Again, you may be the means of conversion by a letter you may write. Many of you have not the power to speak or say much; but when you sit down alone in your chamber you are able, with God’s help, to write a letter to a dear friend of yours. Oh! I think that is a very sweet way to endeavor to be useful. I think I never felt so much earnestness after the souls of my fellow-creatures as when I first loved the Saviour’s name, and though I could not preach, and never thought I should be able to testify to the multitude, I used to write texts on little scraps of paper and drop them anywhere, that some poor creatures might pick them up, and receive them as messages of mercy to their souls. There is your brother. He is careless and hardened.
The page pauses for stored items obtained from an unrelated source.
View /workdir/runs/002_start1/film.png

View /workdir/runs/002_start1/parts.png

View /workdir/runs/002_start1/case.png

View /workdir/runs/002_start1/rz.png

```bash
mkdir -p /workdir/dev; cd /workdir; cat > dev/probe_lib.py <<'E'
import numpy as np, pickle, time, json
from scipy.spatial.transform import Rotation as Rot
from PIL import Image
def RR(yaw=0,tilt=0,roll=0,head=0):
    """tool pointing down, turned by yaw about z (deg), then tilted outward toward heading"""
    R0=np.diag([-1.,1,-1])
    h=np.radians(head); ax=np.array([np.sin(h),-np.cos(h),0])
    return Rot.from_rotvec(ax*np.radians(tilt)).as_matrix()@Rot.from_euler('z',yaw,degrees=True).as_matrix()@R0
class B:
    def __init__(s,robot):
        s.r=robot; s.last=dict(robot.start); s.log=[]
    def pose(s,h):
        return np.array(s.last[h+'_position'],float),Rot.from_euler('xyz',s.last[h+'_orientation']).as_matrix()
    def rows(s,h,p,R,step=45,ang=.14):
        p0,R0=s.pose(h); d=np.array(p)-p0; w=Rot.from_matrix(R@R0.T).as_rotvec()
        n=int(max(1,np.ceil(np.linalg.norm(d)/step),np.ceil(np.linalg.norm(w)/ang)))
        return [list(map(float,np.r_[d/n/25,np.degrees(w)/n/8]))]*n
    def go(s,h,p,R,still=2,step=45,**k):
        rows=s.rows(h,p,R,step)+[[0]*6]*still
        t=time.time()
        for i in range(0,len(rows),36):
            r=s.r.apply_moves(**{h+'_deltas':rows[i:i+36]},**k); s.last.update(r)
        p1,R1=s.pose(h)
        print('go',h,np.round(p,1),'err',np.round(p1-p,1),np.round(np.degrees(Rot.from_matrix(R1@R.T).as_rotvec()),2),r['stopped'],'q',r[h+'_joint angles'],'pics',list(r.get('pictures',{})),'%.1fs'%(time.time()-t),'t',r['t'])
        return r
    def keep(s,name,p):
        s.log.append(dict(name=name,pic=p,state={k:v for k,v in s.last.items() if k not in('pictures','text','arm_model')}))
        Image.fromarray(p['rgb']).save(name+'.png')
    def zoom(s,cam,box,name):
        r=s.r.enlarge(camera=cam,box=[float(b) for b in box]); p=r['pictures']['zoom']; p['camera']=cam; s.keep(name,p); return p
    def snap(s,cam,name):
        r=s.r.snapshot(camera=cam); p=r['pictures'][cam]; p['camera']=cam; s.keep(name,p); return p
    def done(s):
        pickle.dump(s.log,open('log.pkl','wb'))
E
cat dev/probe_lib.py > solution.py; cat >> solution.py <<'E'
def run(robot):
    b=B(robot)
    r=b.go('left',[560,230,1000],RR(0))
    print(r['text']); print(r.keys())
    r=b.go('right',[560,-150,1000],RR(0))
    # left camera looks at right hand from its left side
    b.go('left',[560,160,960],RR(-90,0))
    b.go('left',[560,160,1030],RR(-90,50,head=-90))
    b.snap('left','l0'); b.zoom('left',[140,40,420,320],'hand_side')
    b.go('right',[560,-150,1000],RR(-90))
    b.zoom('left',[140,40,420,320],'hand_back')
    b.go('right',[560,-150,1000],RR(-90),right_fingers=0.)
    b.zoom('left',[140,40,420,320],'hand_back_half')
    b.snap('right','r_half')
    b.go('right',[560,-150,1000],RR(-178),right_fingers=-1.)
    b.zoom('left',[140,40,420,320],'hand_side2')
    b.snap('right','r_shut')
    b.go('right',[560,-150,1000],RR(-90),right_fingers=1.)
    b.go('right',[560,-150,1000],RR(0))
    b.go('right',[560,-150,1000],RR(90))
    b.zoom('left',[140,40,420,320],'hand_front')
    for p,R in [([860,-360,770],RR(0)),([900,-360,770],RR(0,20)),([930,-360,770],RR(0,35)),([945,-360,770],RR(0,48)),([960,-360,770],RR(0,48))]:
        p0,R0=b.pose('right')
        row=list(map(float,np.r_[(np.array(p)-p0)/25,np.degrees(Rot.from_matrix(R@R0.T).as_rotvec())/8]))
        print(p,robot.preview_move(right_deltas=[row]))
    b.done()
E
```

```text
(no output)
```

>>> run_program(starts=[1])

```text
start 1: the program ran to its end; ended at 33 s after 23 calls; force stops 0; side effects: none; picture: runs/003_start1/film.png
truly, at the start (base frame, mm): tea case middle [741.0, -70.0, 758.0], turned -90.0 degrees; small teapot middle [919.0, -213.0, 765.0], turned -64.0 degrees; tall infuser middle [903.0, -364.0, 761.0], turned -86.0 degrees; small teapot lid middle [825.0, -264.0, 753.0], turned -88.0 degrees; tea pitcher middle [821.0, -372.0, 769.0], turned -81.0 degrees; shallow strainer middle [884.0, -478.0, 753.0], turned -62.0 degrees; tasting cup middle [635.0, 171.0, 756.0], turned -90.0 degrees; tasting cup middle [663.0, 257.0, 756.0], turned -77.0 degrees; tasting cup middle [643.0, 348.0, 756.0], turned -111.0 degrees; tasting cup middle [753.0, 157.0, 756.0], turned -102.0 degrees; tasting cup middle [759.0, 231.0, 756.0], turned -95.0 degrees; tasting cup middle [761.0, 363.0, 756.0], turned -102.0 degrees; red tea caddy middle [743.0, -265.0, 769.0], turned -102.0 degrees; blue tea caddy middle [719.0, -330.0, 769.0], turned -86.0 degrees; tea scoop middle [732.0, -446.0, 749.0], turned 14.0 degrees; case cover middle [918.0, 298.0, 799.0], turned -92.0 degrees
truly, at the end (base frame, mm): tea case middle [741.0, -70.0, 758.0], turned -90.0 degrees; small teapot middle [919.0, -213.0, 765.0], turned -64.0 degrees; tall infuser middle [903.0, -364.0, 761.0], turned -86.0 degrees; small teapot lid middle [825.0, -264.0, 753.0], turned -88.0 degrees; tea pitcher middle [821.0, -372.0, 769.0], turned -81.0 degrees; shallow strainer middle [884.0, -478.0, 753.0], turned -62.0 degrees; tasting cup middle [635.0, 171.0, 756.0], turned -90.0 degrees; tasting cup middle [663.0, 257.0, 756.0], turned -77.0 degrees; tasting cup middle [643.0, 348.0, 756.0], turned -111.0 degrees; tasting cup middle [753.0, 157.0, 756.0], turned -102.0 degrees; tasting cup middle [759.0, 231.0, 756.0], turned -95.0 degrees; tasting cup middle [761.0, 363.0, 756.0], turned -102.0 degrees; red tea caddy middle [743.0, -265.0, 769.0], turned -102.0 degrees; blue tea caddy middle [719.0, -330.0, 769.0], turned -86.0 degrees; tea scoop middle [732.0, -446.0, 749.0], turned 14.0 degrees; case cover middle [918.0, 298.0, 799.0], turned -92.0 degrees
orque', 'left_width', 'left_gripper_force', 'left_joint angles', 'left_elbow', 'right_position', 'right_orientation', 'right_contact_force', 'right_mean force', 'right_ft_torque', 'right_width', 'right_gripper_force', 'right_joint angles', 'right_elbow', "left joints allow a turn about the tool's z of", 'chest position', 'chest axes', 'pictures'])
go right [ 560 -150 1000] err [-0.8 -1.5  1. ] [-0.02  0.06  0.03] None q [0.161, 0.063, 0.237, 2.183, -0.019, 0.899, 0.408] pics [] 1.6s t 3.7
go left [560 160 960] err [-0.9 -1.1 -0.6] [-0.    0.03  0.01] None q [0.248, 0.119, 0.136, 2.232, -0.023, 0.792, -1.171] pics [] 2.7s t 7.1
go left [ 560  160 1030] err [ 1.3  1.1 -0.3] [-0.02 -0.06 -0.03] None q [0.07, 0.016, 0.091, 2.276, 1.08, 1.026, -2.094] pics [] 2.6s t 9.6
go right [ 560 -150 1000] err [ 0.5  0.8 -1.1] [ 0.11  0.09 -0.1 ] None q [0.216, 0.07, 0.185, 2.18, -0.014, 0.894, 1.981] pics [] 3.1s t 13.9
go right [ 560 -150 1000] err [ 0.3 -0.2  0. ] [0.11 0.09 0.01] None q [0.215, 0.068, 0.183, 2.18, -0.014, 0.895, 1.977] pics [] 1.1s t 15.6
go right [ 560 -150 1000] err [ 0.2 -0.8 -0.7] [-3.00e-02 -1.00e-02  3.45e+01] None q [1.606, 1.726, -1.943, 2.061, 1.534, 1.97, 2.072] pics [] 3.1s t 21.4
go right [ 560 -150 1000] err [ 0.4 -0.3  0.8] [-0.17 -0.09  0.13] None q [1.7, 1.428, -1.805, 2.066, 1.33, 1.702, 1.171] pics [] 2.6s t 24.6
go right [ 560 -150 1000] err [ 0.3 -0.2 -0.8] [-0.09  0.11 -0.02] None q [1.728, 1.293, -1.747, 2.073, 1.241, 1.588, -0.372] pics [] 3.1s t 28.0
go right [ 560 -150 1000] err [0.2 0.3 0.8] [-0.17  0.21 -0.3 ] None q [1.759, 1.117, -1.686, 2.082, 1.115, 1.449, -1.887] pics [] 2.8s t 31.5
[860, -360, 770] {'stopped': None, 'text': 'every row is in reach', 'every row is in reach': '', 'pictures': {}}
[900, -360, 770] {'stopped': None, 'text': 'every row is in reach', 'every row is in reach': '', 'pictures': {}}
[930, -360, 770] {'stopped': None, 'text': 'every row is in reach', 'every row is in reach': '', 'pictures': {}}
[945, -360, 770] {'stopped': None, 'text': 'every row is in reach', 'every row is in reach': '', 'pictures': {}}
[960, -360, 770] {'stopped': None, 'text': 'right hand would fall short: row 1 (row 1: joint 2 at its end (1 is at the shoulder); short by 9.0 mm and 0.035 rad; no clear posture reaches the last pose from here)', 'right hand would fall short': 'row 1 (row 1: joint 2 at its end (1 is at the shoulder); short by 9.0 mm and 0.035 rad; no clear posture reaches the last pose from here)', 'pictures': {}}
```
Sister, sit down and write a letter to him, when he receives it, he will perhaps smile, but he will say, “Ah, well! it is Betsy’s letter after all!” And that will have some power. I knew a gentleman, whose dear sister used often to write to him concerning his soul. “I used,” said he, “to stand with my back up against a lamp-post, with a cigar in my mouth, perhaps at two o’clock in the morning, to read her letter. I always read them; and I have,” said he, “wept floods of tears after reading my sister’s letters. Though I still kept on the error of my ways, they always checked me, they always seemed a hand pulling me away from sin; a voice crying out,” Come back! come back!’” And at last a letter from her, in conjunction with a solemn providence, was the means of breaking his heart, and he sought salvation through a Saviour.
Again. How many nave been converted by the example of true Christians. Many of you feel that you cannot write or preach, and you think you can do nothing. Well, there is one thing you can do for your Master—you can live Christianity. I think there are more people who look at the new life in Christ written out in you, than they will in the old life that is written in the Scriptures. An infidel will use arguments to disprove the Bible, if you set it before him; but, if you do to others as you would that they should do to you, if you give of your bread to the poor and disperse to the needy, living like Jesus, speaking words of kindness and love, and living honestly and uprightly in the world, he will say, “Well, I thought the Bible was all hypocrisy; but I cannot think so now, because there is Mr. So-and-so, see how he lives. I could believe my infidelity if it were not for him. The Bible certainly has an effect upon his life, and therefore I must believe it.”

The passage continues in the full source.